Dalam hal menyelesaikan segala permasalahan yang terjadi saat ini, kita membutuhkan individu yang bertakwa untuk sadar akan kepeduliannya terhadap lingkungan. Individu yang bertakwa akan menjadikan manusia menjadi berhati-hati dalam bertindak, karena berapa banyak kerusakkan di negeri ini sebab tangan-tangan manusia yang tidak bertanggung jawab. Sebagai mana dalam firman Allah dalam surah Ar-Rum ayat 41 yaitu “Telah tampak kerusakan di darat dan di laut disebabkan karena perbuatan tangan manusia, supaya Allah merasakan kepada mereka sebagian dari (akibat) perbuatan mereka, agar mereka kembali (ke jalan yang benar)”.

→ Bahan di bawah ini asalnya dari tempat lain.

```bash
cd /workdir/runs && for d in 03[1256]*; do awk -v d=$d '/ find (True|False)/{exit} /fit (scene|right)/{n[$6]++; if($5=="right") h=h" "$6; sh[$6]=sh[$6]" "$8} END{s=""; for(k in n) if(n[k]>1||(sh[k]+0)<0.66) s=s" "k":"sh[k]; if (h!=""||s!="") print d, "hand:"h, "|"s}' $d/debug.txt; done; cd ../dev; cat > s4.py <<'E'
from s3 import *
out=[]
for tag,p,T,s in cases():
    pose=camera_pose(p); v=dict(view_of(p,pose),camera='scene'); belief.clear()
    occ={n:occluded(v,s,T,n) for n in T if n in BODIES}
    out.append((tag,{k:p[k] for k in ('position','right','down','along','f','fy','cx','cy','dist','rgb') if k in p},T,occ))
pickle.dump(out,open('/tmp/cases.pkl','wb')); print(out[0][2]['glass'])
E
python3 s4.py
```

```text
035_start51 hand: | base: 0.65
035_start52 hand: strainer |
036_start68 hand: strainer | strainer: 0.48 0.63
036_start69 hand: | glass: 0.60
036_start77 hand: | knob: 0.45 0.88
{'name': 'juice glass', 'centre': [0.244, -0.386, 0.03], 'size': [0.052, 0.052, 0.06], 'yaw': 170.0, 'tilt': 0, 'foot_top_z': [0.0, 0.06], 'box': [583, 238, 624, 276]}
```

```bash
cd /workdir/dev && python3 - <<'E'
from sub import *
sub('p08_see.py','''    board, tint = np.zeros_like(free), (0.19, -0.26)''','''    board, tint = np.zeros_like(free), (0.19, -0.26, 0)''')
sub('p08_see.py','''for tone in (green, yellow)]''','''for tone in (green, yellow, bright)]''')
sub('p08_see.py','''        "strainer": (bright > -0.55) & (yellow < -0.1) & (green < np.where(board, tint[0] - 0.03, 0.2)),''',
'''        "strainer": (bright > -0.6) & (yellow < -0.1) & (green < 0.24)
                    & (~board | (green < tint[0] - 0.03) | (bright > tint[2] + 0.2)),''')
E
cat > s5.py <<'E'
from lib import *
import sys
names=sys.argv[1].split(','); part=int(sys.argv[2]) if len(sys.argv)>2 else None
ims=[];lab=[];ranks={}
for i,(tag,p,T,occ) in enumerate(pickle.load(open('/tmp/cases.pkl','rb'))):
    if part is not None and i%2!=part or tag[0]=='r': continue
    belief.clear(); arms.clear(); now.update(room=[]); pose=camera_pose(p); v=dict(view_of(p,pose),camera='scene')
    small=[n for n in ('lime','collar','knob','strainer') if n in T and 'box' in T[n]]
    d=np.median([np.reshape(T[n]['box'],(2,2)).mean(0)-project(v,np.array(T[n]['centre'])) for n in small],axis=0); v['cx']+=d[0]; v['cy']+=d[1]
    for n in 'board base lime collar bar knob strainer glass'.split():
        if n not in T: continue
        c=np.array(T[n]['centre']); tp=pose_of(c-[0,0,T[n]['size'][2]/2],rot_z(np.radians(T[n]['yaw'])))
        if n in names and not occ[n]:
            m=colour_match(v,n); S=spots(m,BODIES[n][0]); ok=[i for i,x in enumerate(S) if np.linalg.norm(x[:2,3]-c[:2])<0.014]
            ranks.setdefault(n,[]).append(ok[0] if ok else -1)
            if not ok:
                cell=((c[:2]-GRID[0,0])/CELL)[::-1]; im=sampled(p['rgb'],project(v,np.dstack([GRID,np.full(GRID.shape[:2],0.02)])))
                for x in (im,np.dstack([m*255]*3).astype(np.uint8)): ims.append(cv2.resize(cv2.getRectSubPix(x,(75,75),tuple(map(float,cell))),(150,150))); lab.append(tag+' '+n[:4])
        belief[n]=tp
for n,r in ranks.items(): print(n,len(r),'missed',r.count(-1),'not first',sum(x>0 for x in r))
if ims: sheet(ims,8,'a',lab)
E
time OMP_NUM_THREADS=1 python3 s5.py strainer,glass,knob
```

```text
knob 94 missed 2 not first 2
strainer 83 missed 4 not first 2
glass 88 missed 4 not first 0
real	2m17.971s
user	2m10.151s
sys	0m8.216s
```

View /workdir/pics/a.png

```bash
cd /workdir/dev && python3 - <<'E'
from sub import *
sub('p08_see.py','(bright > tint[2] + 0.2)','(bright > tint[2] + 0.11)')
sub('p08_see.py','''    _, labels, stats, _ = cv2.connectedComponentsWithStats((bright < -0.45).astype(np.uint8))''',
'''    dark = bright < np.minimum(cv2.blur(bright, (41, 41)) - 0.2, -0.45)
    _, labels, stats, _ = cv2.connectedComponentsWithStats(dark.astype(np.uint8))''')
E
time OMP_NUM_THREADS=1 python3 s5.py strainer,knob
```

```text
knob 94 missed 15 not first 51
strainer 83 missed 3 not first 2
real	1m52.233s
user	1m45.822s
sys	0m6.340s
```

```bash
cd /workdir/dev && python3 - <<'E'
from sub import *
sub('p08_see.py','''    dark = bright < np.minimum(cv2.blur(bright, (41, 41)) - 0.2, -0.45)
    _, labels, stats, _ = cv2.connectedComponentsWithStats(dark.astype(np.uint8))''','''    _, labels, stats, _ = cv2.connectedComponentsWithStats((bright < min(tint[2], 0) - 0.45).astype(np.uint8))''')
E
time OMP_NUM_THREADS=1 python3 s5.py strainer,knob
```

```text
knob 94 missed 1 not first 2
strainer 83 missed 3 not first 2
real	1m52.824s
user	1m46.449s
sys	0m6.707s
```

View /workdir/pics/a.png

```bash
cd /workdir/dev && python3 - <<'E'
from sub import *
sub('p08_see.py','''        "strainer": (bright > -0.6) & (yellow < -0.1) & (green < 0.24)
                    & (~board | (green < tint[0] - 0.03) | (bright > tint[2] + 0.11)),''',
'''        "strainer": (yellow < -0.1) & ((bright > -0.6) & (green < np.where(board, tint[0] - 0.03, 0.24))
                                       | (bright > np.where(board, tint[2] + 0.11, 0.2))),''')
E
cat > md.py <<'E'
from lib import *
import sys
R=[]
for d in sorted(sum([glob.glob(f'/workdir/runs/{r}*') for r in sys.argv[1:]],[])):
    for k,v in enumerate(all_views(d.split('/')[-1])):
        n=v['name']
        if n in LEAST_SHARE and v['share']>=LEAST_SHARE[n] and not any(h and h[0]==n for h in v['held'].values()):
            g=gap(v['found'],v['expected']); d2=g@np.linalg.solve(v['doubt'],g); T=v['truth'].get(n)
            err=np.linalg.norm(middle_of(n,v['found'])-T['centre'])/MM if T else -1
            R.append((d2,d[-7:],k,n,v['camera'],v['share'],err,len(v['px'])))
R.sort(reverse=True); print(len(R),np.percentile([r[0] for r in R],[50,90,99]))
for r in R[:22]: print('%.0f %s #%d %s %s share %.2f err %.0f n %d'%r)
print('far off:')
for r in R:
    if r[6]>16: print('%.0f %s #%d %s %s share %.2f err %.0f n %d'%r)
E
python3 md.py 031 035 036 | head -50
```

Akan tetapi tidak cukup individu bertaqwa , juga ada peran penting masyarakat yang saling amar ma’ruf nahi mungkar yang peduli terhadap kerusakan, kezhaliman yang terjadi saat ini. Masyarakat yang mengimplementasikan Surah Ali-Imron ayat 104 yaitu “Hendaklah ada di antara kamu segolongan orang yang menyeru kepada kebajikan, menyuruh (berbuat) yang makruf, dan mencegah dari yang mungkar. Mereka itulah orang-orang yang beruntung”.
Akan menjadi sempurna ketika negara hadir secara utuh yang dengan negara akan menerapkan Islam secara kaffah. Menjadi penjaga untuk seluruh alam semesta ini. Penguasa yang memastikan kebutuhan rakyat, yang menjadi pelindung (junnah) dan pengurus (rain) terhadap rakyatnya.
Tergambar bahwa Islam begitu sempurnanya dalam mengatur kehidupan. Dan bahwa pangkal ketidakadilan hari ini adalah karena di terapkannya ideologi kapitalisme yang tidak pro rakyat dan maka sudah semestinya kita ganti dengan sistem yang menerapkan ideologi Islam yang mensejahterakan rakyat, yang menjadi Rahmat bagi seluruh alam. Maka sudah saatnya kita mengganti sistem ini dengan sistem yang menerapkan Islam secara kaffah dalam bingkai Khilafah Islamiyah. Wallahu a’lam bishwab.